Go dependencies includes FQDN to where the dependency is hosted. So in all common setups, they are not vulnerable. As a prefix of a commit is typically included in go.mod and hashes are verified against Go’s checksum database in the default setup. There could be configurations where Go is configured against a “virtual” repository in Artifactory combined with an insecure configuration (GOPROXY, checksums verification has been disabled through GONOSUMDB, GOPRIVATEand/or GOINSECURE is set) that could be vulnerable. We have not done a full investigation as we do not have a virtual for Go modules in our Artifactory instance.

Rust: Cargo

Affected? No

Artifactory doesn’t support the cargo packaging system for Rust, and as far as we know no other private repository software implements the virtual-repository feature that artifactory have. Instead you need to explicitly state the remote repository for all your private dependencies.

Dependency Confusion – wrapping up

We have looked at how the different package managers can be vulnerable to dependency confusion in combination with Artifactory and how to implement mitigations. As long as package managers do not require which repository each dependency should be fetched from, this is not a solved issue. In addition, the “virtual” features in package repository managers makes it even more difficult to mitigate without continuously keeping includes/exclude rules up to date. Sandboxing features in languages and package managers would be a welcome addition, to reduce impact of malicious packages.

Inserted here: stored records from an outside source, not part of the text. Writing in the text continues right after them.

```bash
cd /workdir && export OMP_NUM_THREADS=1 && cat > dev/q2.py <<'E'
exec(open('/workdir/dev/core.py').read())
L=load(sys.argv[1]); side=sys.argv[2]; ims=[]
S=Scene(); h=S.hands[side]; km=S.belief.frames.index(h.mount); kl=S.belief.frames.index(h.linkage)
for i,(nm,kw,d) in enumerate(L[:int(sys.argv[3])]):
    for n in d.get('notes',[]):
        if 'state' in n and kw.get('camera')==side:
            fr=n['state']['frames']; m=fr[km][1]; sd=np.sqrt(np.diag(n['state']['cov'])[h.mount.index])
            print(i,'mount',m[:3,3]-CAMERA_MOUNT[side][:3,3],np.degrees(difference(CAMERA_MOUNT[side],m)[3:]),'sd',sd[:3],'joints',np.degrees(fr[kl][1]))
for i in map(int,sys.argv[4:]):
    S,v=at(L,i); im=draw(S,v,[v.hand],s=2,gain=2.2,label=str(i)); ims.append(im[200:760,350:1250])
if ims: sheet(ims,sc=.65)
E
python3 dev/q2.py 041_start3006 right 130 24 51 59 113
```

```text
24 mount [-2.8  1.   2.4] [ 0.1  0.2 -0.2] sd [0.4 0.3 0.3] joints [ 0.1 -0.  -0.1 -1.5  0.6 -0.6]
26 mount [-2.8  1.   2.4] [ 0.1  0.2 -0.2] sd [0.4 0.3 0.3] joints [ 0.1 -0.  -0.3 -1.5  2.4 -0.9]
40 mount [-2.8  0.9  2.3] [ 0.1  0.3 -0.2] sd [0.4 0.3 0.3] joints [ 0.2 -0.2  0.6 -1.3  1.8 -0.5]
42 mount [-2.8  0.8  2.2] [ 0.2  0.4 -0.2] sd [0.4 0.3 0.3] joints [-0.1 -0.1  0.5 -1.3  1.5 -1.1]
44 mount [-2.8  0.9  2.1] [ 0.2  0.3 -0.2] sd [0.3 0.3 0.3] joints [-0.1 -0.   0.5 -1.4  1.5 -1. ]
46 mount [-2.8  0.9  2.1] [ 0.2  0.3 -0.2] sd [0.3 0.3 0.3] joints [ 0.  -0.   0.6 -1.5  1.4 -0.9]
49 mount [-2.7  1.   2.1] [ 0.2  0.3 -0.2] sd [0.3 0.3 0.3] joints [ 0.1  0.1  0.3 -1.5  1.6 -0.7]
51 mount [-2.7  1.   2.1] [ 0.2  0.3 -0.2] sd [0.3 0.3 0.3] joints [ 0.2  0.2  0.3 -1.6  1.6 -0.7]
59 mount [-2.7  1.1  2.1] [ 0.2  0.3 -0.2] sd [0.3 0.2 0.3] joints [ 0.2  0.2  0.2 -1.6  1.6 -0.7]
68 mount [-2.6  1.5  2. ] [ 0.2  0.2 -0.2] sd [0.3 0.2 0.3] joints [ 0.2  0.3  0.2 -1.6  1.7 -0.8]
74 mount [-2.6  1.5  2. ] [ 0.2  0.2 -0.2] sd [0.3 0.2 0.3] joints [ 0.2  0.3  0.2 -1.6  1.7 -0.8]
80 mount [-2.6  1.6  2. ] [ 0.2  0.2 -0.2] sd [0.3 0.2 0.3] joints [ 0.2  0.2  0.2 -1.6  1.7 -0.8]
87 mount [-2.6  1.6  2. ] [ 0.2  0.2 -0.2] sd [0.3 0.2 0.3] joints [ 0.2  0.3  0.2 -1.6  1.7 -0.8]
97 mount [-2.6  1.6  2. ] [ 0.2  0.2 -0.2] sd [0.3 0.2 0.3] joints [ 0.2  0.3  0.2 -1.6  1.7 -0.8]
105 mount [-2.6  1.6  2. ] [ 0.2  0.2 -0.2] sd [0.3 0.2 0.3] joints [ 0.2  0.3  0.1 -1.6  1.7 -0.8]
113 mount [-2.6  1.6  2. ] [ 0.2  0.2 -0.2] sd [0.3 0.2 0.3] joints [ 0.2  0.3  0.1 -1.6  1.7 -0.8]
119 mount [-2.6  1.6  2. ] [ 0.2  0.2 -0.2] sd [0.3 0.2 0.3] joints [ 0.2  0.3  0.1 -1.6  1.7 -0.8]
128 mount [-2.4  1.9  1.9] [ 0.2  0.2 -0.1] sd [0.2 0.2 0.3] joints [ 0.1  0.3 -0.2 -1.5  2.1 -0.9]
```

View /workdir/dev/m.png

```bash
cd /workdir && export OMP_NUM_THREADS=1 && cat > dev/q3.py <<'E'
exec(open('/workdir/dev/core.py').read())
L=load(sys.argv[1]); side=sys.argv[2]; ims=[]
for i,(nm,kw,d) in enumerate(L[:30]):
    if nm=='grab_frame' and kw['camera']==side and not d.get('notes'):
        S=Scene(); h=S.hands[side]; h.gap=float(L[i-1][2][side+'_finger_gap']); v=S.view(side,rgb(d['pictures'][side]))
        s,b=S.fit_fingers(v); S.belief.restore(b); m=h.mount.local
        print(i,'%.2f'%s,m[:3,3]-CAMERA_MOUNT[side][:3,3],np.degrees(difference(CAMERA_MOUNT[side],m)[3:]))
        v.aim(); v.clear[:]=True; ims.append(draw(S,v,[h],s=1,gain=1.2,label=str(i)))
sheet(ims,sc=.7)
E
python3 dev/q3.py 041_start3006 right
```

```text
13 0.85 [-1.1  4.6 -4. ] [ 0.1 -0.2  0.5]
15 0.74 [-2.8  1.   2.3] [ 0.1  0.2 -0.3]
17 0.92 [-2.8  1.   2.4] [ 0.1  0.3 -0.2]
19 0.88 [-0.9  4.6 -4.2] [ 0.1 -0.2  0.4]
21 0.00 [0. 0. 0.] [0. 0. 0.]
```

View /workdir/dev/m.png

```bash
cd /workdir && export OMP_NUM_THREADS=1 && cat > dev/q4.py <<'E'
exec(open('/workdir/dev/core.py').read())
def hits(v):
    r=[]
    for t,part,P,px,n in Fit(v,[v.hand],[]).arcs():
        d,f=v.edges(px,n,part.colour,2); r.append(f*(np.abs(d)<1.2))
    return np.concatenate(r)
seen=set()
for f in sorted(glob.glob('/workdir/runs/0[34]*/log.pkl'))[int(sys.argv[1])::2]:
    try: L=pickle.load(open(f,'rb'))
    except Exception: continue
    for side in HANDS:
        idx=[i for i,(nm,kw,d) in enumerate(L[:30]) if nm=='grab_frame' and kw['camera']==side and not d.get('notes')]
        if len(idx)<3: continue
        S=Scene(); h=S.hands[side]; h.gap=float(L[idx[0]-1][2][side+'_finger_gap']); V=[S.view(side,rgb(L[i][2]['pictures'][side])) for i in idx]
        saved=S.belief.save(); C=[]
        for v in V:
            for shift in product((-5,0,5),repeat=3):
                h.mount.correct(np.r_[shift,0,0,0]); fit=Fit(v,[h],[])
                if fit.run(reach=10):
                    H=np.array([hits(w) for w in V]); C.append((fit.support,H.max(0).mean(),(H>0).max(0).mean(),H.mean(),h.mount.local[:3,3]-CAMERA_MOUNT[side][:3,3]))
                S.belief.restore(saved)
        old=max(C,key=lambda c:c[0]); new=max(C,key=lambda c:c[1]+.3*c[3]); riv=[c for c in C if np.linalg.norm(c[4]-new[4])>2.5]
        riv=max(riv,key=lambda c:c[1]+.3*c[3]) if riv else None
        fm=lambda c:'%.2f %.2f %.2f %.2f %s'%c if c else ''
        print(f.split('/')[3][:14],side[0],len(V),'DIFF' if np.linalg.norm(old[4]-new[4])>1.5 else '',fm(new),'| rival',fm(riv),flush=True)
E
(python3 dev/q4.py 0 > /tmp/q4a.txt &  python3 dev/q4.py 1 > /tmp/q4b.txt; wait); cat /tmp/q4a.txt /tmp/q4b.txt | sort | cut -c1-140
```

We have started working on continuously monitoring packages published to our internal Artifactory, and alerts us if the namespace is not owned by us upstream. We would then need to manually evaluate if a new exclude rule should be added in Artifactory, and optionally also claim the package/namespace upstream.

Note that Artifactory 7.16.1 (to be released within a couple of weeks) and 6.23.13 adds a new repository flag named “Priority Resolution” (disabled by default), which will make it possible to not search remotes if a local repository has any version of the requested package. Enabling this feature will mitigate some of the Dependency Confusion issues discussed in the post (but not all).